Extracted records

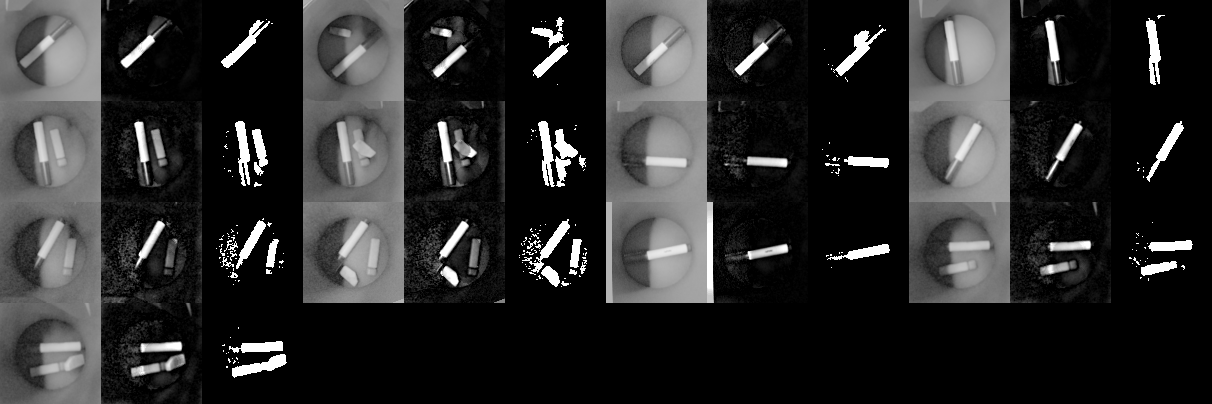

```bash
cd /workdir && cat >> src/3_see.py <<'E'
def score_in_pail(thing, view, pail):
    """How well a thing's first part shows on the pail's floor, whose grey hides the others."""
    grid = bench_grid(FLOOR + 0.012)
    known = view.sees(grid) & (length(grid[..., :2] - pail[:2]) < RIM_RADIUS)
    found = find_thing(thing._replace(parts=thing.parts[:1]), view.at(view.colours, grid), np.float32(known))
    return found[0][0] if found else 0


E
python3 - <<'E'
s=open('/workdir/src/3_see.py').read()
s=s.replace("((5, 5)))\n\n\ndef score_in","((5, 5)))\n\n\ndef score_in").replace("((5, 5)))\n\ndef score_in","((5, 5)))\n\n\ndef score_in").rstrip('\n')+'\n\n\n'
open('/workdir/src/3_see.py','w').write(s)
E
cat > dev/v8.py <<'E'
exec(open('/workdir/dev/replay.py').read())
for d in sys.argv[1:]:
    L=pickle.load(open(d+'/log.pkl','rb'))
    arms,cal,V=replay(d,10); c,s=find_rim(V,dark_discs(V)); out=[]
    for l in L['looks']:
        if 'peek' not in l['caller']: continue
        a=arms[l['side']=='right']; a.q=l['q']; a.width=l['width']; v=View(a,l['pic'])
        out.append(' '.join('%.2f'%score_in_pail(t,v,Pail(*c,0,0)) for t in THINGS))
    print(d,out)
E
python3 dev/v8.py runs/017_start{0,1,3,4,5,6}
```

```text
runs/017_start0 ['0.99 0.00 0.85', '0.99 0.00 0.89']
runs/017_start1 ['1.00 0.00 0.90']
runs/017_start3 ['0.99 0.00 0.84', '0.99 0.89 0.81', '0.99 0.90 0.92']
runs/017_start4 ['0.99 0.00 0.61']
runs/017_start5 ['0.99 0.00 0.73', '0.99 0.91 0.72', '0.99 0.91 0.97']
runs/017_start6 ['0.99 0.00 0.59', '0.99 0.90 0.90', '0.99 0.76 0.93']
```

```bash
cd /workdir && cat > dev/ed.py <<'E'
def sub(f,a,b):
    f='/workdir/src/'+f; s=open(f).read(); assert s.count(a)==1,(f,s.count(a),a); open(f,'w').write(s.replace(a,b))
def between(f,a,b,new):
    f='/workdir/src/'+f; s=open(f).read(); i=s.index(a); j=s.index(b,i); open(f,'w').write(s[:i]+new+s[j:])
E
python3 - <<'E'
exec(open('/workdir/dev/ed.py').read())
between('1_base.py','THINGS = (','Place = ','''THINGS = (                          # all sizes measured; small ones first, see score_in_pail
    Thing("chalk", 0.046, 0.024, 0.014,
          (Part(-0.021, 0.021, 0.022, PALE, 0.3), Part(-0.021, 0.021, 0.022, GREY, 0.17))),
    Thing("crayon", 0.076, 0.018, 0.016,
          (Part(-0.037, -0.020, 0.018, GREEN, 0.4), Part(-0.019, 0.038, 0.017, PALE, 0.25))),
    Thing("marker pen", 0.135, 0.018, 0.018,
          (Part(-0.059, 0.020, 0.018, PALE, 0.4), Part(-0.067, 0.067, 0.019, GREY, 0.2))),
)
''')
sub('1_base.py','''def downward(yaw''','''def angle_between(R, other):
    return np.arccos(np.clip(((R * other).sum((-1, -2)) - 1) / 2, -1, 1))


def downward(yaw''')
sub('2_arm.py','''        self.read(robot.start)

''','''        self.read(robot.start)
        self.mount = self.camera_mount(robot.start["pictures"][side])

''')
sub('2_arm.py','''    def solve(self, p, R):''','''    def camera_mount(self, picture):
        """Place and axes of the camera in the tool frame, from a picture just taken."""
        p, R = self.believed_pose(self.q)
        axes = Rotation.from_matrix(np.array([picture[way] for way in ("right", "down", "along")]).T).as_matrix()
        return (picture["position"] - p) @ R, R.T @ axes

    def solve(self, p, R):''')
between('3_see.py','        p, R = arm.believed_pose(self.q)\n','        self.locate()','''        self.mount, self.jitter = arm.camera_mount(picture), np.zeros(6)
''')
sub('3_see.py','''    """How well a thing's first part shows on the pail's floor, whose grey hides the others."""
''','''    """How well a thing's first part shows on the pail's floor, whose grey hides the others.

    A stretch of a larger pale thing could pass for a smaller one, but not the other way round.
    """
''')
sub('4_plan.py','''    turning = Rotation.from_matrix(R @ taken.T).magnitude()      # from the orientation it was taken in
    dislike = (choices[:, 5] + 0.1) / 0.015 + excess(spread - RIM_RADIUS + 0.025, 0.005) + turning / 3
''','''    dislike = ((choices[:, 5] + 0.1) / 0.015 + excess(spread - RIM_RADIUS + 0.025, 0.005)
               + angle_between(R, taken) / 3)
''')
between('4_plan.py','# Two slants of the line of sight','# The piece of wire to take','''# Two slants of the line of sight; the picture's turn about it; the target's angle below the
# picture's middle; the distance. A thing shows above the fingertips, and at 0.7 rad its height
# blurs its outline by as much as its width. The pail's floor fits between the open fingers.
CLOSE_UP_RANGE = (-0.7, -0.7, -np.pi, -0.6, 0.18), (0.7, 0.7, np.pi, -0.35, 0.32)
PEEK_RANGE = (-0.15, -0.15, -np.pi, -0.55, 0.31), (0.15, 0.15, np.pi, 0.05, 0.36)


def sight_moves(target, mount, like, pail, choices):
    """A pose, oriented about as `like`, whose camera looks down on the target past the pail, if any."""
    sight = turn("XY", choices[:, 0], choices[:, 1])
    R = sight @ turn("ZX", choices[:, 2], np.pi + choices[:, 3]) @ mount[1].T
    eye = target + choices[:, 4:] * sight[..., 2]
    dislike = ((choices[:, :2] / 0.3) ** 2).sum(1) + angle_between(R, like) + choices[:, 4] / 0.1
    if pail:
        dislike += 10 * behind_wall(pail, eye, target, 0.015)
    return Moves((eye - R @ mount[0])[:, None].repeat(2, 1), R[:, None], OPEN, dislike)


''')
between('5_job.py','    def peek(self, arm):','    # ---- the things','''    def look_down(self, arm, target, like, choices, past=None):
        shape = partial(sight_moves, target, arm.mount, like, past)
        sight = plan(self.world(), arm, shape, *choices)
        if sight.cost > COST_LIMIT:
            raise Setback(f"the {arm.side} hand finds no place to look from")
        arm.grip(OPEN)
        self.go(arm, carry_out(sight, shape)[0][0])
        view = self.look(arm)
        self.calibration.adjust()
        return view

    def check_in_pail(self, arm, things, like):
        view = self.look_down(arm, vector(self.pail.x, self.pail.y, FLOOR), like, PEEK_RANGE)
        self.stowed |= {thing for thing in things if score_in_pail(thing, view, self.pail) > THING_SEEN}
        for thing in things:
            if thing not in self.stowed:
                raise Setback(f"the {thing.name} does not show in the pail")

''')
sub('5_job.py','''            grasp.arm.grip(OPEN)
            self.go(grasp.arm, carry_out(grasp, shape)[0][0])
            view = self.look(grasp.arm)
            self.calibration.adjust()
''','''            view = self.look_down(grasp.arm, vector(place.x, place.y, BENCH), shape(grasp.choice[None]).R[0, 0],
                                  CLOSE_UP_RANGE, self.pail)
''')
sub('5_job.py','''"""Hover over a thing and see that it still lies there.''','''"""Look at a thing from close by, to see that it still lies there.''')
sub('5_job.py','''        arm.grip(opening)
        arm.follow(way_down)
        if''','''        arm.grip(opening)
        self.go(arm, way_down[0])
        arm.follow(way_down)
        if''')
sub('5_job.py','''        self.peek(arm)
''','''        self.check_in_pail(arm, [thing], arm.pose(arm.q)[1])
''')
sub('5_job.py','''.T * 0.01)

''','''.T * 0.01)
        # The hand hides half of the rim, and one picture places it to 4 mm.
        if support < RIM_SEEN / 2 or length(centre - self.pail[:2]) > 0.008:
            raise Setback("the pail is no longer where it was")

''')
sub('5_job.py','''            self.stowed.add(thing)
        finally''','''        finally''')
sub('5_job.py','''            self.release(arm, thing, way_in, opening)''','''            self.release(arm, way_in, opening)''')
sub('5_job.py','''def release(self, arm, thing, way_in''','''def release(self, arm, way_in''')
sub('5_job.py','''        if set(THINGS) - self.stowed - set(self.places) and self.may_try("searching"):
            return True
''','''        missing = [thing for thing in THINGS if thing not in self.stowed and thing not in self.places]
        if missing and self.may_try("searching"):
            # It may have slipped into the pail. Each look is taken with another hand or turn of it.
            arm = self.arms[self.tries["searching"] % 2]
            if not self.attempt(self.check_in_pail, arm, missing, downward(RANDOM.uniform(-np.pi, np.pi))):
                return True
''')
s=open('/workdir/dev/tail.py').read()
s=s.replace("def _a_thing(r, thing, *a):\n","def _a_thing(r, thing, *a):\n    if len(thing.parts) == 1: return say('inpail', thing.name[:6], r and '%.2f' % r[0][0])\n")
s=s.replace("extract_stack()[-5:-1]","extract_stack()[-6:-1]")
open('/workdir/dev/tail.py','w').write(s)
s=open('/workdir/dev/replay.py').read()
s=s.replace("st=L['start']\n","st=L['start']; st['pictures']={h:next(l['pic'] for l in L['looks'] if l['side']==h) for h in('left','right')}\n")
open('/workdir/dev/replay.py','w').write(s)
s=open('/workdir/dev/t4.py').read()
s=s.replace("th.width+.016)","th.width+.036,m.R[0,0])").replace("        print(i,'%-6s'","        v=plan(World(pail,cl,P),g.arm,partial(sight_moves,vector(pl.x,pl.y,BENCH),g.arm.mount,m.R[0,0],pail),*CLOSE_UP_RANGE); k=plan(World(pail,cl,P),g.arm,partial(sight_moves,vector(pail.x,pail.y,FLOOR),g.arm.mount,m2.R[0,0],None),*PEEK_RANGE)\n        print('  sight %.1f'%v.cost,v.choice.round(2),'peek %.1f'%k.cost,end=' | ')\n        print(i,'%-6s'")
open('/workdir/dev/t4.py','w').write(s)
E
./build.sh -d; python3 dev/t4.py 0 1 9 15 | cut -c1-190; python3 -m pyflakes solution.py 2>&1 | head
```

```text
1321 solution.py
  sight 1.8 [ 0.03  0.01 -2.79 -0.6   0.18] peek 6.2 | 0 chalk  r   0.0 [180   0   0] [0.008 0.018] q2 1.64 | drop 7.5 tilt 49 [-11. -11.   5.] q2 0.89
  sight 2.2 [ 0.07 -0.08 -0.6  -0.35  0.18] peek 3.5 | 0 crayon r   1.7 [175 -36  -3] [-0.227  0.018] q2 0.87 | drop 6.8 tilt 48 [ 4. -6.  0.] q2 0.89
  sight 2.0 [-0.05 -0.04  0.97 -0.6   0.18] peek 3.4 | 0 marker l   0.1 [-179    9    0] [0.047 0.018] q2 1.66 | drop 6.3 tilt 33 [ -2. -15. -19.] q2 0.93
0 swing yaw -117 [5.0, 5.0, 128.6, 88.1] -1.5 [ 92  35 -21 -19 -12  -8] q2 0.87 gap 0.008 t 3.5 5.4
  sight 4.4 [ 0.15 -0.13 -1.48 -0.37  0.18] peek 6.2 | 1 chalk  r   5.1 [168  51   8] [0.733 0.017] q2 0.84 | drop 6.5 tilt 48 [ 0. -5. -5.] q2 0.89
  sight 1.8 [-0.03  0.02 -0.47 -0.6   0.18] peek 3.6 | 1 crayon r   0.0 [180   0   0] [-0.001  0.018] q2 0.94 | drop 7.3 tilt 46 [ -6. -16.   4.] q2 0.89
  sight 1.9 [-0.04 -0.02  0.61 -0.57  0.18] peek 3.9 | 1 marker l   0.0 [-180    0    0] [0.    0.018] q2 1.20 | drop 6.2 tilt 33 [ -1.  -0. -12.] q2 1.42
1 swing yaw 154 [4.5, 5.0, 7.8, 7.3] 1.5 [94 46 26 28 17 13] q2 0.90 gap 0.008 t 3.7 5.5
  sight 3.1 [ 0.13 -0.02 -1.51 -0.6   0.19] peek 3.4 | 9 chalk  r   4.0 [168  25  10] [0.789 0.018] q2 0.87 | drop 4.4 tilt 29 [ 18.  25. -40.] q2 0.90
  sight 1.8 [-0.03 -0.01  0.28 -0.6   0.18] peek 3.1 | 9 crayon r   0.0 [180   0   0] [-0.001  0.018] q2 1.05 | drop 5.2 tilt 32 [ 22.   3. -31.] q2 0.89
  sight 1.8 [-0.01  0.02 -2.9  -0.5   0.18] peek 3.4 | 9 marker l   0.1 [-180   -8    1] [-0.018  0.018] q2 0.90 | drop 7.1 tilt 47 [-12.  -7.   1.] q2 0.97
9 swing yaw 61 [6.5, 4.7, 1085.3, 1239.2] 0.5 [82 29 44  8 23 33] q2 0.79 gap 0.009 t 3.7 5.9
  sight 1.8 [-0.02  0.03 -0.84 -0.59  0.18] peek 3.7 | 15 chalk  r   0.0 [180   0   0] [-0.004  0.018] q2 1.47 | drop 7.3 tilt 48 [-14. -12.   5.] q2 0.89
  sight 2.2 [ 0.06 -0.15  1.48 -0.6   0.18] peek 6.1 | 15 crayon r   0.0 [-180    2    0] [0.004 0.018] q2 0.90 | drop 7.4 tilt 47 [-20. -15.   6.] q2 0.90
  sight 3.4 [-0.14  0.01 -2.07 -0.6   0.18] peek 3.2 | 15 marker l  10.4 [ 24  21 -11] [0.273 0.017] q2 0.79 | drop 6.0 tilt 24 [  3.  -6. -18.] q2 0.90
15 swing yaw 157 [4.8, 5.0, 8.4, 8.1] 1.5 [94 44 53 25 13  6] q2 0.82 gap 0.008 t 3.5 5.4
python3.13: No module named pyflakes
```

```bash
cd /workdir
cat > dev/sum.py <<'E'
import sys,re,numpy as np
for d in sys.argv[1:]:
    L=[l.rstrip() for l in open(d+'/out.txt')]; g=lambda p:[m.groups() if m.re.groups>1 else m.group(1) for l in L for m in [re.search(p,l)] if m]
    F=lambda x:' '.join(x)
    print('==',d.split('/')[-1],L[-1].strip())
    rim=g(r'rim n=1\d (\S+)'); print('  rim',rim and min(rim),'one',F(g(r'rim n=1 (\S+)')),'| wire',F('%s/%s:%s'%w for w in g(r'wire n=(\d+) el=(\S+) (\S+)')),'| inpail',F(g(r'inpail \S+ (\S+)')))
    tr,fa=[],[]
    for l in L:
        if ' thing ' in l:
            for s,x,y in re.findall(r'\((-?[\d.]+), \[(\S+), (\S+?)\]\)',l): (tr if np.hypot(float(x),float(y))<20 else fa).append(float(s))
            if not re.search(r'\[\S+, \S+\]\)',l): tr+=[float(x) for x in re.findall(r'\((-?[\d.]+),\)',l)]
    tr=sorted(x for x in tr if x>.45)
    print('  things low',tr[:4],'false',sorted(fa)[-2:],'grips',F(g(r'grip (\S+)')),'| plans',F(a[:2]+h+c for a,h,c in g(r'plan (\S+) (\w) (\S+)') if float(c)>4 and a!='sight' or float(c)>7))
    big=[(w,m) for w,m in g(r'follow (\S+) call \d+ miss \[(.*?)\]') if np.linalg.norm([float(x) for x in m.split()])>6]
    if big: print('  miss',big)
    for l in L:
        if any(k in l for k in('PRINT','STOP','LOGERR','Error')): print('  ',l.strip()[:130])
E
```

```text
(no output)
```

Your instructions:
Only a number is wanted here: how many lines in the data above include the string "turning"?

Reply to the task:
2